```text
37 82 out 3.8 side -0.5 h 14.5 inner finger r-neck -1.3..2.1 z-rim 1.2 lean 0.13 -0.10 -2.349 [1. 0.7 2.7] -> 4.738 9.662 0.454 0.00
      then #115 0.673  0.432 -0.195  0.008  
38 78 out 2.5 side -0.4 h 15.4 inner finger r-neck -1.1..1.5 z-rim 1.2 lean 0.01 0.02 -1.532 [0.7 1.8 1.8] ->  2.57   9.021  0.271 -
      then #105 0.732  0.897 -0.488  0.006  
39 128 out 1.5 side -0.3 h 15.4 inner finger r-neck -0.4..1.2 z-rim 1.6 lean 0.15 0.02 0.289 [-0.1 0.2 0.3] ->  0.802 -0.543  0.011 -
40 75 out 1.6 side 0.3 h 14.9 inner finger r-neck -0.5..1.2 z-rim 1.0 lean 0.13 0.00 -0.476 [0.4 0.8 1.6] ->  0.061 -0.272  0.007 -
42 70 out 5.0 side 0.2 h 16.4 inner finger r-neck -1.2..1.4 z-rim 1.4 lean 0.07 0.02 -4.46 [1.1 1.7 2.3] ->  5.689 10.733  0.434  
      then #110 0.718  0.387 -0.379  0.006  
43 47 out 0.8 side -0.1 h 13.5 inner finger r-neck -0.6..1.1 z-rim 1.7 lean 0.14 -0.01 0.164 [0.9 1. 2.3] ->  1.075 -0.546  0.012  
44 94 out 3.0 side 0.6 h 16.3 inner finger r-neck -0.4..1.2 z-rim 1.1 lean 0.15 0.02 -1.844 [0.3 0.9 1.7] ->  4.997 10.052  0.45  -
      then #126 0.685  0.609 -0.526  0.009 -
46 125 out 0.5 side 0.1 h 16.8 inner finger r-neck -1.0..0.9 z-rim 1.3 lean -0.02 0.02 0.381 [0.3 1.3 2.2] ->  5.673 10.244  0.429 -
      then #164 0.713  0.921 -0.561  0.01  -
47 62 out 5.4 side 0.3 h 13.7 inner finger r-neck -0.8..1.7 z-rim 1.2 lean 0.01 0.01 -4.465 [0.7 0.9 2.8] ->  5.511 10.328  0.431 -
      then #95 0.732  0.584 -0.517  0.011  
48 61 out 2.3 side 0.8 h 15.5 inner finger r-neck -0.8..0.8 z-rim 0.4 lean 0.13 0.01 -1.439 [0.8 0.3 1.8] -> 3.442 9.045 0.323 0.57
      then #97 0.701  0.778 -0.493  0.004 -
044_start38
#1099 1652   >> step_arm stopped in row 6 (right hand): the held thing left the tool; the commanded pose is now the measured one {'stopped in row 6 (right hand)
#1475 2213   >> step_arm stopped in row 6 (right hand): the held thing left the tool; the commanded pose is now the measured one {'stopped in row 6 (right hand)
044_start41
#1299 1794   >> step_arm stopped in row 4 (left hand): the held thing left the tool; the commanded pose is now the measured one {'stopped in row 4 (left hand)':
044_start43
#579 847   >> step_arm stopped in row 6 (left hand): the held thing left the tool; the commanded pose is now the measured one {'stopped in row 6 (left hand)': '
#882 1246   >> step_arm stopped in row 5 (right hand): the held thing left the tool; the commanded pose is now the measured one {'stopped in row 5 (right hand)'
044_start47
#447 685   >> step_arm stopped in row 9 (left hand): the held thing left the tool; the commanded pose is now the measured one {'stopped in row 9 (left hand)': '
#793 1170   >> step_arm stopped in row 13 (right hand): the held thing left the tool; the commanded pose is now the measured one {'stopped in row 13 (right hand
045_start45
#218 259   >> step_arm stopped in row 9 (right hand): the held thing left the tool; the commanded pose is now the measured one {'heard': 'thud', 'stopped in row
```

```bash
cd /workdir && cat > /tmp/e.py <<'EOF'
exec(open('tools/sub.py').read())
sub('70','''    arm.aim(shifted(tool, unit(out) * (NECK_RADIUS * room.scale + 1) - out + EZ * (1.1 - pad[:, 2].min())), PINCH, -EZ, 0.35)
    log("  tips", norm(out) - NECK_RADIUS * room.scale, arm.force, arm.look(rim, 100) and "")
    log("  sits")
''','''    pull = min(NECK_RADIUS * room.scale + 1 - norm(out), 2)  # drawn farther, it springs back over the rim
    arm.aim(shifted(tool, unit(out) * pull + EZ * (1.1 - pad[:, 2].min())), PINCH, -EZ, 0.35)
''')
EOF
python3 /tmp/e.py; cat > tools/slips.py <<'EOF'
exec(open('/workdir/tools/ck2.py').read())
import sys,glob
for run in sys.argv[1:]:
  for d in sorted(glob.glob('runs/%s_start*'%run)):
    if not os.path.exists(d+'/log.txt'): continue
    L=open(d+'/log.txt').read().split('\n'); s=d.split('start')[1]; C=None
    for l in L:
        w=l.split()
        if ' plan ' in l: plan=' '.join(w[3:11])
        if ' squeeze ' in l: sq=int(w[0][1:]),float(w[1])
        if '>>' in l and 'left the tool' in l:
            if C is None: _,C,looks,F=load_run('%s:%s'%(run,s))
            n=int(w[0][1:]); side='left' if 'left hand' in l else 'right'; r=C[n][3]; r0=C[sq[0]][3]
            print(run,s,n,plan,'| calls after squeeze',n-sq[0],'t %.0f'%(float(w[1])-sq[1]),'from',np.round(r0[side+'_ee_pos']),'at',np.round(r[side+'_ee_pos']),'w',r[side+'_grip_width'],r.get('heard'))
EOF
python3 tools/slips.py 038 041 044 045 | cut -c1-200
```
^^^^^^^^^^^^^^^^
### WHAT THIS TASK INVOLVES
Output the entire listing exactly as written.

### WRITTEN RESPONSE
```text
37 82 out 3.8 side -0.5 h 14.5 inner finger r-neck -1.3..2.1 z-rim 1.2 lean 0.13 -0.10 -2.349 [1. 0.7 2.7] -> 4.738 9.662 0.454 0.00
      then #115 0.673  0.432 -0.195  0.008  
38 78 out 2.5 side -0.4 h 15.4 inner finger r-neck -1.1..1.5 z-rim 1.2 lean 0.01 0.02 -1.532 [0.7 1.8 1.8] ->  2.57   9.021  0.271 -
      then #105 0.732  0.897 -0.488  0.006  
39 128 out 1.5 side -0.3 h 15.4 inner finger r-neck -0.4..1.2 z-rim 1.6 lean 0.15 0.02 0.289 [-0.1 0.2 0.3] ->  0.802 -0.543  0.011 -
40 75 out 1.6 side 0.3 h 14.9 inner finger r-neck -0.5..1.2 z-rim 1.0 lean 0.13 0.00 -0.476 [0.4 0.8 1.6] ->  0.061 -0.272  0.007 -
42 70 out 5.0 side 0.2 h 16.4 inner finger r-neck -1.2..1.4 z-rim 1.4 lean 0.07 0.02 -4.46 [1.1 1.7 2.3] ->  5.689 10.733  0.434  
      then #110 0.718  0.387 -0.379  0.006  
43 47 out 0.8 side -0.1 h 13.5 inner finger r-neck -0.6..1.1 z-rim 1.7 lean 0.14 -0.01 0.164 [0.9 1. 2.3] ->  1.075 -0.546  0.012  
44 94 out 3.0 side 0.6 h 16.3 inner finger r-neck -0.4..1.2 z-rim 1.1 lean 0.15 0.02 -1.844 [0.3 0.9 1.7] ->  4.997 10.052  0.45  -
      then #126 0.685  0.609 -0.526  0.009 -
46 125 out 0.5 side 0.1 h 16.8 inner finger r-neck -1.0..0.9 z-rim 1.3 lean -0.02 0.02 0.381 [0.3 1.3 2.2] ->  5.673 10.244  0.429 -
      then #164 0.713  0.921 -0.561  0.01  -
47 62 out 5.4 side 0.3 h 13.7 inner finger r-neck -0.8..1.7 z-rim 1.2 lean 0.01 0.01 -4.465 [0.7 0.9 2.8] ->  5.511 10.328  0.431 -
      then #95 0.732  0.584 -0.517  0.011  
48 61 out 2.3 side 0.8 h 15.5 inner finger r-neck -0.8..0.8 z-rim 0.4 lean 0.13 0.01 -1.439 [0.8 0.3 1.8] -> 3.442 9.045 0.323 0.57
      then #97 0.701  0.778 -0.493  0.004 -
044_start38
#1099 1652   >> step_arm stopped in row 6 (right hand): the held thing left the tool; the commanded pose is now the measured one {'stopped in row 6 (right hand)
#1475 2213   >> step_arm stopped in row 6 (right hand): the held thing left the tool; the commanded pose is now the measured one {'stopped in row 6 (right hand)
044_start41
#1299 1794   >> step_arm stopped in row 4 (left hand): the held thing left the tool; the commanded pose is now the measured one {'stopped in row 4 (left hand)':
044_start43
#579 847   >> step_arm stopped in row 6 (left hand): the held thing left the tool; the commanded pose is now the measured one {'stopped in row 6 (left hand)': '
#882 1246   >> step_arm stopped in row 5 (right hand): the held thing left the tool; the commanded pose is now the measured one {'stopped in row 5 (right hand)'
044_start47
#447 685   >> step_arm stopped in row 9 (left hand): the held thing left the tool; the commanded pose is now the measured one {'stopped in row 9 (left hand)': '
#793 1170   >> step_arm stopped in row 13 (right hand): the held thing left the tool; the commanded pose is now the measured one {'stopped in row 13 (right hand
045_start45
#218 259   >> step_arm stopped in row 9 (right hand): the held thing left the tool; the commanded pose is now the measured one {'heard': 'thud', 'stopped in row
```

```bash
cd /workdir && cat > /tmp/e.py <<'EOF'
exec(open('tools/sub.py').read())
sub('70','''    arm.aim(shifted(tool, unit(out) * (NECK_RADIUS * room.scale + 1) - out + EZ * (1.1 - pad[:, 2].min())), PINCH, -EZ, 0.35)
    log("  tips", norm(out) - NECK_RADIUS * room.scale, arm.force, arm.look(rim, 100) and "")
    log("  sits")
''','''    pull = min(NECK_RADIUS * room.scale + 1 - norm(out), 2)  # drawn farther, it springs back over the rim
    arm.aim(shifted(tool, unit(out) * pull + EZ * (1.1 - pad[:, 2].min())), PINCH, -EZ, 0.35)
''')
EOF
python3 /tmp/e.py; cat > tools/slips.py <<'EOF'
exec(open('/workdir/tools/ck2.py').read())
import sys,glob
for run in sys.argv[1:]:
  for d in sorted(glob.glob('runs/%s_start*'%run)):
    if not os.path.exists(d+'/log.txt'): continue
    L=open(d+'/log.txt').read().split('\n'); s=d.split('start')[1]; C=None
    for l in L:
        w=l.split()
        if ' plan ' in l: plan=' '.join(w[3:11])
        if ' squeeze ' in l: sq=int(w[0][1:]),float(w[1])
        if '>>' in l and 'left the tool' in l:
            if C is None: _,C,looks,F=load_run('%s:%s'%(run,s))
            n=int(w[0][1:]); side='left' if 'left hand' in l else 'right'; r=C[n][3]; r0=C[sq[0]][3]
            print(run,s,n,plan,'| calls after squeeze',n-sq[0],'t %.0f'%(float(w[1])-sq[1]),'from',np.round(r0[side+'_ee_pos']),'at',np.round(r[side+'_ee_pos']),'w',r[side+'_grip_width'],r.get('heard'))
EOF
python3 tools/slips.py 038 041 044 045 | cut -c1-200
```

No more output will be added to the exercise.